Barcelona. Maio de 1901
«(…) Aquelas duas obras, entre
muitas outras que já clamavam uma mudança, uma concepção diferente da
arquitectura, foram, nas palavras do mestre de Dalmau, as precursoras da Casa
Calvet na Rua Casp de Barcelona, na qual Gaudí começou a abandonar a concepção
historicista, que inspirou a sua obra durante a primeira fase do século anterior,
para desenvolver uma arquitectura na qual pretendia que a matéria ganhasse
movimento. Movimento, as pedras!, exclamava don Manuel
Bello, com a perplexidade espelhada no rosto.
As mulheres e os edifícios,
confessou certa vez a Dalmau, vão-se desprendendo pouco a pouco da sua classe,
porte e senhoria, da sua história, e prostituem-se: umas para se transformarem
em cobras serpenteantes, e outros em matéria inconsistente. O homem virou-lhe
as costas com espalhafato, como se o universo se estivesse a desmoronar. Dalmau
evitou replicar que se sentia atraído por mulheres serpenteantes e que admirava
aqueles que queriam que o ferro forjado, a pedra e, inclusivamente, a cerâmica,
ganhassem movimento. Quem, a não ser um bruxo, um mago, um criador excepcional,
podia apresentar ao espectador a matéria transformada em fluido!

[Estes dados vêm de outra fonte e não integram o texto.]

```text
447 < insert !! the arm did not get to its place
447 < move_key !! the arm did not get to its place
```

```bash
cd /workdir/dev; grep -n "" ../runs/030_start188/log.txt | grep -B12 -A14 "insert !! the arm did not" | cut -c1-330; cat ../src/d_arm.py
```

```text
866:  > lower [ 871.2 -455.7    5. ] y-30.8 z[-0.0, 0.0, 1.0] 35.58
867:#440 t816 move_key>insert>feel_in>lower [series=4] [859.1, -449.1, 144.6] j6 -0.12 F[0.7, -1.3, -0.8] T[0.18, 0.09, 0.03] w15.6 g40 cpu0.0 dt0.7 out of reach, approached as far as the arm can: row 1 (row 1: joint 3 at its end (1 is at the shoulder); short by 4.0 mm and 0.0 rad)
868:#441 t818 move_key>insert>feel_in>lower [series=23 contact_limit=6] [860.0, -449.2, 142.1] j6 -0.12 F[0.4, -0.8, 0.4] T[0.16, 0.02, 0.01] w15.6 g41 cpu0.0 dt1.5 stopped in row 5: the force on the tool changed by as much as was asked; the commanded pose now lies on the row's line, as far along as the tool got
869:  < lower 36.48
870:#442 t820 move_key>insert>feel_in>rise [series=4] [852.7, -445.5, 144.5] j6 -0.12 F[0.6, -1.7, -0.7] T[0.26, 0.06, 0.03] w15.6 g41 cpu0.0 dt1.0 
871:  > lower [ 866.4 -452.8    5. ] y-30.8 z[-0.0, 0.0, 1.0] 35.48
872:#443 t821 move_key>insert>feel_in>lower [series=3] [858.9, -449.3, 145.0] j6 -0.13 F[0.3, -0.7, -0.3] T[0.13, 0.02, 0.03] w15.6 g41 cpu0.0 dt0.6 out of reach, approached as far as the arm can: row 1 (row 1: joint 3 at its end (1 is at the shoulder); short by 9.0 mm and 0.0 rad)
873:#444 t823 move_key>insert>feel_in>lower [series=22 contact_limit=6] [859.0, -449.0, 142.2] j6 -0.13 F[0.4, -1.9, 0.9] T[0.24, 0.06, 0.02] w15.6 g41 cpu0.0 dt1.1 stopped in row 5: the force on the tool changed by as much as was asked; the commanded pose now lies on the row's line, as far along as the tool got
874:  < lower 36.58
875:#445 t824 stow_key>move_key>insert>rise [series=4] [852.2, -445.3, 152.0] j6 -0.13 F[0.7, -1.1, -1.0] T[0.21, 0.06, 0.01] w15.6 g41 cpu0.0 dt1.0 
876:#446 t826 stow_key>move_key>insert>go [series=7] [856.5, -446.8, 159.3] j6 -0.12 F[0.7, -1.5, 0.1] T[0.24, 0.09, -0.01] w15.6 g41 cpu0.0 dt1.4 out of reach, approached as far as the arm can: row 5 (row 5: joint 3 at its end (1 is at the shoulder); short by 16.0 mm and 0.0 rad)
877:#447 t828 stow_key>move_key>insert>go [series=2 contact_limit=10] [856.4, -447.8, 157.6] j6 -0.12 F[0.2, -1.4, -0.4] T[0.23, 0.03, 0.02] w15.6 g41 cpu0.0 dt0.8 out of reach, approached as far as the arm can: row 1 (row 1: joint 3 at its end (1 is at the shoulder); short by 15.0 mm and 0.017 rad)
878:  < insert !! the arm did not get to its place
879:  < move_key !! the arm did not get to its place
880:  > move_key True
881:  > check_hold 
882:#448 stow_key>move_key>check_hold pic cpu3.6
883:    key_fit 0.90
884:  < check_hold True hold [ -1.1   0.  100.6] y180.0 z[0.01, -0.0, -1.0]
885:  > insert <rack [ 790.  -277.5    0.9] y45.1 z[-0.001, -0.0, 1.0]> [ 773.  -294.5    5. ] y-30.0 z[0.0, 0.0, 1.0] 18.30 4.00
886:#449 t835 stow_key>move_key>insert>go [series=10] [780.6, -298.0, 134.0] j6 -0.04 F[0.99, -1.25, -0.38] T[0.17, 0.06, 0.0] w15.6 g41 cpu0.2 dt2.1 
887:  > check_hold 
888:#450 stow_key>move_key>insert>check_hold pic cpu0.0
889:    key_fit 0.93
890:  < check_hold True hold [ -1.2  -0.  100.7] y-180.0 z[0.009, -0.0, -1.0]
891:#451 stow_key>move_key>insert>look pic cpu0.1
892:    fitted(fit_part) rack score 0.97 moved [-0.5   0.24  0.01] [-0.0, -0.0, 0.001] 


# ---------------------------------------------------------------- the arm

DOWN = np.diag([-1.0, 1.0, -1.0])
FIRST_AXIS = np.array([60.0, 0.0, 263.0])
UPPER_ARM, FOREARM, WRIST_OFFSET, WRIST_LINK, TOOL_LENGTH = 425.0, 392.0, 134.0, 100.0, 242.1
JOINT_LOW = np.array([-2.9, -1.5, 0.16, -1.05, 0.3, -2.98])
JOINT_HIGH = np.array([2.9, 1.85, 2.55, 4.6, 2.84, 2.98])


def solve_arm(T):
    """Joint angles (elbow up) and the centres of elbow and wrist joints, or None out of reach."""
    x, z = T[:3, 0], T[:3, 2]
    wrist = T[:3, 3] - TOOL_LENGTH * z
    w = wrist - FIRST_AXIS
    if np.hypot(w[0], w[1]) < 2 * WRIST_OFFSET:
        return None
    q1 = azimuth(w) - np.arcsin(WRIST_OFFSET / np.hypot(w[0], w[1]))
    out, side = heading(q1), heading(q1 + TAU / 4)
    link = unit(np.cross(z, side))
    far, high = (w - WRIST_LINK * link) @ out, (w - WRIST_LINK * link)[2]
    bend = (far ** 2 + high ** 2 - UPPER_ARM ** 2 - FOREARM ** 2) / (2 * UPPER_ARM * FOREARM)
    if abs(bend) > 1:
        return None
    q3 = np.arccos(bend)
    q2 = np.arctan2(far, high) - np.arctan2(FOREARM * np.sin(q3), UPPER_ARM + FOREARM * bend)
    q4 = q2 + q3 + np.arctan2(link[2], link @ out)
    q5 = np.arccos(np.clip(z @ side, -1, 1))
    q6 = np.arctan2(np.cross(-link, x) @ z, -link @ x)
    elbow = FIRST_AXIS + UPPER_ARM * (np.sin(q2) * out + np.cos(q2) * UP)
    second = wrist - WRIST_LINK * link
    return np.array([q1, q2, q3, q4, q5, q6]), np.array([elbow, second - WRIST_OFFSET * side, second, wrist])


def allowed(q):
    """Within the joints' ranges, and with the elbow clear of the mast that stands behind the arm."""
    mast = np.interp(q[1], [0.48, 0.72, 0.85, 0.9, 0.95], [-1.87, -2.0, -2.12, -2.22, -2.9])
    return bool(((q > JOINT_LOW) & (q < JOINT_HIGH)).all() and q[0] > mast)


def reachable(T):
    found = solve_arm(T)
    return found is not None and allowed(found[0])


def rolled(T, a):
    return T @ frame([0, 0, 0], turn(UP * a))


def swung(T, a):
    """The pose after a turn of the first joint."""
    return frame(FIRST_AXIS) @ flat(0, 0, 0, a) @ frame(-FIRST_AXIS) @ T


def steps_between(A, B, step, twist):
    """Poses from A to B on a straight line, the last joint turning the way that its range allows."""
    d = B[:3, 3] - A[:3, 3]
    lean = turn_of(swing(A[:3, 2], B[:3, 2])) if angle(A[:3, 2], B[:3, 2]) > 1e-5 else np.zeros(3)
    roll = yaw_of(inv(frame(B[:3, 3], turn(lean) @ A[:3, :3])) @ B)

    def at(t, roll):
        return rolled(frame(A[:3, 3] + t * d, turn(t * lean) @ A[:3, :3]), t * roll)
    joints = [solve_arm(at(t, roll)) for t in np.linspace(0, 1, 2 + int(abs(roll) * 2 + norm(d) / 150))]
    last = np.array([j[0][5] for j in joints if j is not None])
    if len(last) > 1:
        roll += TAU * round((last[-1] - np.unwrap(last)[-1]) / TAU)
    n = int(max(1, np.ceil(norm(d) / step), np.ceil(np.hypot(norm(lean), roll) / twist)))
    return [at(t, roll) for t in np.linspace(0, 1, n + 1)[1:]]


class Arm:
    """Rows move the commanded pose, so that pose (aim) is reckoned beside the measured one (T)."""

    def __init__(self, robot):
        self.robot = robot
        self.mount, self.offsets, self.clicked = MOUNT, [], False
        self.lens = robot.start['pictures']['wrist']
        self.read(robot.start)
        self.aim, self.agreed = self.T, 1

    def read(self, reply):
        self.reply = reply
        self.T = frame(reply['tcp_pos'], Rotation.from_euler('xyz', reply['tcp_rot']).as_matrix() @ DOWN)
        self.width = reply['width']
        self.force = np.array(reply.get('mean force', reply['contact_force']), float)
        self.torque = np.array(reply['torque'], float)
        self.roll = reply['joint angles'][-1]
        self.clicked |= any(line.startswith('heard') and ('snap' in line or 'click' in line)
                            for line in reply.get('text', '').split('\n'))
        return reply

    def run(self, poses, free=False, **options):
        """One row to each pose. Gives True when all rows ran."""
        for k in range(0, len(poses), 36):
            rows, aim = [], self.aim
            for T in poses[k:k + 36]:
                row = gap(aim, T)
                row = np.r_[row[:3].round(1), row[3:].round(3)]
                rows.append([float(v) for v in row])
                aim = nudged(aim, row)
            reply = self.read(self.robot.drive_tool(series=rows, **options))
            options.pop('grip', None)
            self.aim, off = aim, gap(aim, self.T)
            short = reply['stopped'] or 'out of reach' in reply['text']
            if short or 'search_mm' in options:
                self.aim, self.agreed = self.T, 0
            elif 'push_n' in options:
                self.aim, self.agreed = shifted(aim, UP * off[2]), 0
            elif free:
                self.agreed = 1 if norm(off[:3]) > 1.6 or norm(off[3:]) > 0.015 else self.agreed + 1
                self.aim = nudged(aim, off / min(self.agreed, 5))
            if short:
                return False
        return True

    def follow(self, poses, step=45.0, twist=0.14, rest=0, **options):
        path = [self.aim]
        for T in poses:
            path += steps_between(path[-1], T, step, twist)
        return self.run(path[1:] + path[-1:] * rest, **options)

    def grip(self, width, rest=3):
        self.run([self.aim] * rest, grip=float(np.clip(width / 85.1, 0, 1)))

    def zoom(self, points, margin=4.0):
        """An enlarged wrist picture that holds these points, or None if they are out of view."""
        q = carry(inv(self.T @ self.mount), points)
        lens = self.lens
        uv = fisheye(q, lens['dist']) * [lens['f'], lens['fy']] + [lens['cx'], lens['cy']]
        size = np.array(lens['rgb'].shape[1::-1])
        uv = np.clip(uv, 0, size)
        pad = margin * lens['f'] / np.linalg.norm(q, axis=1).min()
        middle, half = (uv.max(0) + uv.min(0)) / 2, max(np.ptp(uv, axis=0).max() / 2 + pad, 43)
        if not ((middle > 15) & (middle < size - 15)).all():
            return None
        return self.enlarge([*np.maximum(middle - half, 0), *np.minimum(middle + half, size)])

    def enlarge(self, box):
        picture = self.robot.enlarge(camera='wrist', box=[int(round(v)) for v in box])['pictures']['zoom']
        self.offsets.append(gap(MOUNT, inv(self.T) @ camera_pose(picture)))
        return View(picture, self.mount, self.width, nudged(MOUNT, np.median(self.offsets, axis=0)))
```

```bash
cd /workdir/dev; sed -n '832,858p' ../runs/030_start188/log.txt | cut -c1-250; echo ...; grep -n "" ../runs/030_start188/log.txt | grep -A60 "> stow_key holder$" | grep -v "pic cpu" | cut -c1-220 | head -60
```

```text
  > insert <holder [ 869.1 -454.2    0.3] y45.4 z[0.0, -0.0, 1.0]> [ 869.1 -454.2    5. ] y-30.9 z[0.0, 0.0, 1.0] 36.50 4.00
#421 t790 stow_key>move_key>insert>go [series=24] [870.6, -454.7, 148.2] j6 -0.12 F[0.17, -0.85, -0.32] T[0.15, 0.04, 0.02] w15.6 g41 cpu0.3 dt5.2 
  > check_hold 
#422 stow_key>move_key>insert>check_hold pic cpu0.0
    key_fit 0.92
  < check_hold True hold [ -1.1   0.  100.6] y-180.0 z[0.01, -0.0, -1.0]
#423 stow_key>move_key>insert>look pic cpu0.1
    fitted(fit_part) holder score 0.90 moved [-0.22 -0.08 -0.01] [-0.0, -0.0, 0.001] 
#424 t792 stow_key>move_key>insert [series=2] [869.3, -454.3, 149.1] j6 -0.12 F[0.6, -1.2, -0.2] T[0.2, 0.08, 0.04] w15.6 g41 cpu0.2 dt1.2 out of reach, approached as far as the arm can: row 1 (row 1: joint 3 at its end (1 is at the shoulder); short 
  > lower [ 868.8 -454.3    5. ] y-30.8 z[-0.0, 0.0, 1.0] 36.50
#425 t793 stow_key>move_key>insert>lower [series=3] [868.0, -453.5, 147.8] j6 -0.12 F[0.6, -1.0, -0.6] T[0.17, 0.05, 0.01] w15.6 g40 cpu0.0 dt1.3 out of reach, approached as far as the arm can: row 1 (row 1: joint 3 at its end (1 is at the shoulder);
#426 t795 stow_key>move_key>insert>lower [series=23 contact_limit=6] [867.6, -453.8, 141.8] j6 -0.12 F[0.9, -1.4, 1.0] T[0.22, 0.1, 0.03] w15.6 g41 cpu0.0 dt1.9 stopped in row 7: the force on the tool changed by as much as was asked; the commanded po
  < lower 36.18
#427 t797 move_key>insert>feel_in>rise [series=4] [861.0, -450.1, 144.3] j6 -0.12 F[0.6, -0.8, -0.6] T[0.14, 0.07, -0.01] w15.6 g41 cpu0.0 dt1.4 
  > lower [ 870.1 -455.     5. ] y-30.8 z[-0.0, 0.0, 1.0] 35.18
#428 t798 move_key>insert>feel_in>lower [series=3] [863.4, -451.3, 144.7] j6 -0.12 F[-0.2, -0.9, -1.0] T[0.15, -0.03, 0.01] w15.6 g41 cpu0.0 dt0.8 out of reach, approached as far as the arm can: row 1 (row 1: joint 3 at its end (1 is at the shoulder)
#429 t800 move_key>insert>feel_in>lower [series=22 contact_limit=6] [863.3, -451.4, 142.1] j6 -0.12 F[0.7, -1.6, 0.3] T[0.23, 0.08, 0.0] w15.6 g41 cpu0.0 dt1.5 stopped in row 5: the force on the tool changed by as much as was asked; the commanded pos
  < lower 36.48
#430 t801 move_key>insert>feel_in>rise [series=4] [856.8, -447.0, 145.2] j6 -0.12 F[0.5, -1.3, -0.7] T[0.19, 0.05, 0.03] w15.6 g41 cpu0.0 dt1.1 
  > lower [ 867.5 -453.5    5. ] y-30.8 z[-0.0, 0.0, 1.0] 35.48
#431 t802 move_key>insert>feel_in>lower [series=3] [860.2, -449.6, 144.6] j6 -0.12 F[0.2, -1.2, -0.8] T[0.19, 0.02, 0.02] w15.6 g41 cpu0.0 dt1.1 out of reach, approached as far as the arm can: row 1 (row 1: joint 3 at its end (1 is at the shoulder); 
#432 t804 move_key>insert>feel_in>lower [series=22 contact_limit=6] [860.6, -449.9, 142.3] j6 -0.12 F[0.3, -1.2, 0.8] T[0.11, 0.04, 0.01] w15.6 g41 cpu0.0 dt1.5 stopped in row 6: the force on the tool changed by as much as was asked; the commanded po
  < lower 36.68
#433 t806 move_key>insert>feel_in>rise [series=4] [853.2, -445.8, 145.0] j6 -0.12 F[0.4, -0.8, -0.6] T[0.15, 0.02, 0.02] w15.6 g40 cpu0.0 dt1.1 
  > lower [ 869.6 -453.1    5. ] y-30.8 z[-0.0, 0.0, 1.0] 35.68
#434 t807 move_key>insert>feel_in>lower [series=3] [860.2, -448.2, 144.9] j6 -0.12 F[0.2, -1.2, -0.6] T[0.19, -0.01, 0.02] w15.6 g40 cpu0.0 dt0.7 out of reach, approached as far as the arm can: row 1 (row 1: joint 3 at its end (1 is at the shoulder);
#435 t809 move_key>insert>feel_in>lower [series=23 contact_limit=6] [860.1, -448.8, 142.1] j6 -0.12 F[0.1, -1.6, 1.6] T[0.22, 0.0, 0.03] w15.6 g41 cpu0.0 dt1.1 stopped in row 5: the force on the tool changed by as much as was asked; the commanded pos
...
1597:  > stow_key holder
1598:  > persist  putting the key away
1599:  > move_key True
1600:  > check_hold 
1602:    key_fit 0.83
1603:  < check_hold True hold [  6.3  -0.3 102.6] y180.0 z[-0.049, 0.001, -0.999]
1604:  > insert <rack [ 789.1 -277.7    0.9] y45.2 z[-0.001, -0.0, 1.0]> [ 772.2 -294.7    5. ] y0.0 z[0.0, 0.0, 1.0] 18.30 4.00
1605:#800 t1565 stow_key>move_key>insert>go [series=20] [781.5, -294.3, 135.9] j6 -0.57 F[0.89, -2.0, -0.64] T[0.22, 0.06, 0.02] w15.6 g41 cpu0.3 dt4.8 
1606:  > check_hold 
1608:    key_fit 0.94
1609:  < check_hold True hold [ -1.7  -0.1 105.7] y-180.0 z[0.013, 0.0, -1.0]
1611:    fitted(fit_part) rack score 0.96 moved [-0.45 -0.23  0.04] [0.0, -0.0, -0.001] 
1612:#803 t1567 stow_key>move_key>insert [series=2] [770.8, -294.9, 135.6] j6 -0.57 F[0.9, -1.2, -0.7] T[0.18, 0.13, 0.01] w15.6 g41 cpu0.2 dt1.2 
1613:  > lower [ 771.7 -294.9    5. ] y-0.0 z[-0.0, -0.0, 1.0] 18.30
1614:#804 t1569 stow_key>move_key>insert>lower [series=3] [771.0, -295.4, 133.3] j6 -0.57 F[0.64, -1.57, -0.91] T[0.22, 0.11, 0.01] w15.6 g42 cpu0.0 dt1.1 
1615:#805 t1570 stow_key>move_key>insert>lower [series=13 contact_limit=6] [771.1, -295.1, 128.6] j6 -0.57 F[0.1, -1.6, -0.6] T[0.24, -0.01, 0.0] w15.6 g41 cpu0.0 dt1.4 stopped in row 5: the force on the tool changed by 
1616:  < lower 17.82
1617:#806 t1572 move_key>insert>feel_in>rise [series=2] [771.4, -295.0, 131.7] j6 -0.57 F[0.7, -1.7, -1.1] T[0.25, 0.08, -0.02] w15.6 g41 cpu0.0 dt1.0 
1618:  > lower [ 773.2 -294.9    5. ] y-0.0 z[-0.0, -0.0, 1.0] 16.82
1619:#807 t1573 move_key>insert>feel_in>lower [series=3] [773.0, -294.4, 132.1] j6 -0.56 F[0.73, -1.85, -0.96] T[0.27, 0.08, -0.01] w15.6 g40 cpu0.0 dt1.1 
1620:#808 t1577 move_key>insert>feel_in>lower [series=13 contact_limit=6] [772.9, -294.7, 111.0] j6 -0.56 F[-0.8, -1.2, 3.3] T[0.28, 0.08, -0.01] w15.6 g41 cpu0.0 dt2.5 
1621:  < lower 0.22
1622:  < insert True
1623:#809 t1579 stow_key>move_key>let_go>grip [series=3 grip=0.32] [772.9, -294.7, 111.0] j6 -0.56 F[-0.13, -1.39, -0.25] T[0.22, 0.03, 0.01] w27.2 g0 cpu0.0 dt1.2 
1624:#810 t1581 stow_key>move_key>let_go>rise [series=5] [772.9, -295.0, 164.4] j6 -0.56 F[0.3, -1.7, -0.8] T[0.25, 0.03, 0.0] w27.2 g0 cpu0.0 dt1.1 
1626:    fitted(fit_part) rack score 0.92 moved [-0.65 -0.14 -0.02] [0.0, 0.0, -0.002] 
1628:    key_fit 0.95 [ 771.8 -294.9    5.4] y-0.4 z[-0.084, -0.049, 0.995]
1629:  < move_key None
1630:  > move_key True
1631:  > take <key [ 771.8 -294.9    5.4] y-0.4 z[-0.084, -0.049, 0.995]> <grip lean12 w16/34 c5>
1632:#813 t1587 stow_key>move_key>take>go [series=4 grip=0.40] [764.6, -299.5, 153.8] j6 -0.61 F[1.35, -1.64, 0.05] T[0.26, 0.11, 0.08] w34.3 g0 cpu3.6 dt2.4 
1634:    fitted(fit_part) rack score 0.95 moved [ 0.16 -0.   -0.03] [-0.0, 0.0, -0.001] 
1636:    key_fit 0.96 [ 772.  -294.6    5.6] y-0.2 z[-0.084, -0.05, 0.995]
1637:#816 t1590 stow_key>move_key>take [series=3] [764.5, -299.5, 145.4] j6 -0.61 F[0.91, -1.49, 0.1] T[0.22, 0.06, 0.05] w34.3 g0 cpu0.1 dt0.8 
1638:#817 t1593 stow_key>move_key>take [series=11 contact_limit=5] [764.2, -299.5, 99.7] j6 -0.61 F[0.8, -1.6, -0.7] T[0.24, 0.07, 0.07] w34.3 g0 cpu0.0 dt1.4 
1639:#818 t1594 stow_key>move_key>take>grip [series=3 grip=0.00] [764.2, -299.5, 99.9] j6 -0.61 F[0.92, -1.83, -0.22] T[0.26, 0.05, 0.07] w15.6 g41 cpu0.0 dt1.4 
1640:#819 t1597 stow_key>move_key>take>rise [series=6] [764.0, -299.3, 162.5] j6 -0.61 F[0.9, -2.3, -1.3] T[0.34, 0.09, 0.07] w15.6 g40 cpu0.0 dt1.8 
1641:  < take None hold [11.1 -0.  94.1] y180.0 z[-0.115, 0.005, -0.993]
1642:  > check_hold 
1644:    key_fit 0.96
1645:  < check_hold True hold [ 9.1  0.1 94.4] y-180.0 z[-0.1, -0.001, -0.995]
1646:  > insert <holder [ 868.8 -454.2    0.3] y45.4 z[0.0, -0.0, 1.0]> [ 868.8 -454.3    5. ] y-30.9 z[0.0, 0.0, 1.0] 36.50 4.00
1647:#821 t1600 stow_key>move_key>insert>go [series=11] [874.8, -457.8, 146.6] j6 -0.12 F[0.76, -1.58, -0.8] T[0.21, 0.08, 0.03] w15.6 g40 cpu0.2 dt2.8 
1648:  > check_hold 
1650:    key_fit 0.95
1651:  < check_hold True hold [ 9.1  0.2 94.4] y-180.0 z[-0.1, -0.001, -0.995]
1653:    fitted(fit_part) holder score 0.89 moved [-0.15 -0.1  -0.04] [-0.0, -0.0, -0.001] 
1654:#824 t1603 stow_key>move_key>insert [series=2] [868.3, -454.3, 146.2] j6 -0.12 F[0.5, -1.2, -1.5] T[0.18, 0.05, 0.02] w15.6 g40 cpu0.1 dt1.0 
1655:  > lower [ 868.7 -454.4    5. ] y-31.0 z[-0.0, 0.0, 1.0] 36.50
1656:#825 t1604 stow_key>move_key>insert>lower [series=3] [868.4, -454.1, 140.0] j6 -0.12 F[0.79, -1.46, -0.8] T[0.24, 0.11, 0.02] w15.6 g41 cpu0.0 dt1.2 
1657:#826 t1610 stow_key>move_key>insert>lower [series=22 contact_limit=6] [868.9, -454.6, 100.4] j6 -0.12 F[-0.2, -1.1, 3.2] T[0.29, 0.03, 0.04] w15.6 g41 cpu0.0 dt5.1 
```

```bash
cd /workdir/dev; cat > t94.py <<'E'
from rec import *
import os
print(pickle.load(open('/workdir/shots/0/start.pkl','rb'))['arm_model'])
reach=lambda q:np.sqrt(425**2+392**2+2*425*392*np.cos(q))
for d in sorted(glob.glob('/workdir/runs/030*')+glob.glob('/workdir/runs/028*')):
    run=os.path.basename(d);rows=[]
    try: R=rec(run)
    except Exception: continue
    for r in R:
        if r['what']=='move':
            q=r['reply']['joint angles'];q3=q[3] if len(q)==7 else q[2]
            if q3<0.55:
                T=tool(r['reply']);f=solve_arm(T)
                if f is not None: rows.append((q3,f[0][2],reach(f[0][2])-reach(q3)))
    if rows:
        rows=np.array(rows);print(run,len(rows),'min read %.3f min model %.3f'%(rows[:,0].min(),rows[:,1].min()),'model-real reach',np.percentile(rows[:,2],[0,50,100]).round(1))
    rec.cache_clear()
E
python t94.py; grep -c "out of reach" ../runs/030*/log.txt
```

Uma grande carroça carregada de
argila, puxada por quatro poderosos percherons com a cabeça, pescoço e garupa fortes e imponentes,
e patas grossas e peludas, que passou lenta e pesadamente ao seu lado, fazendo
estremecer a terra, arrancou Dalmau dos seus pensamentos. Ergueu a vista para
ver a abarrotada traseira da carroça recortada contra as chaminés altas dos
fornos da fábrica que se erguiam bem acima dele. Manuel Bello García. Fábrica de
Azulejos. Era este o anúncio que, em cerâmica branca e azul, rematava o portal
da entrada; a partir daí, abria-se uma zona ampla com tanques e secadouros,
junto aos armazéns, às oficinas e aos fornos. Era uma fábrica de média dimensão,
que produzia trabalhos em série, mas também elaborava as peças especiais que os
arquitectos ou mestres-de-obras desenhavam ou
imaginavam para os seus edifícios ou os inúmeros estabelecimentos comerciais,
lojas, farmácias, hotéis, restaurantes e outros que recorriam à cerâmica como
um dos elementos decorativos por excelência.
Era esse o trabalho
de Dalmau: desenhar. Criar modelos originais que depois eram fabricados em série
e faziam parte do catálogo da firma; concretizar e desenvolver aqueles que os
mestres-de-obras imaginavam para os seus edifícios ou estabelecimentos, e que apenas
esboçavam, ou então executar os modelos que os grandes arquitectos modernistas
lhes levavam já perfeitamente elaborados. Desculpe, don Manuel…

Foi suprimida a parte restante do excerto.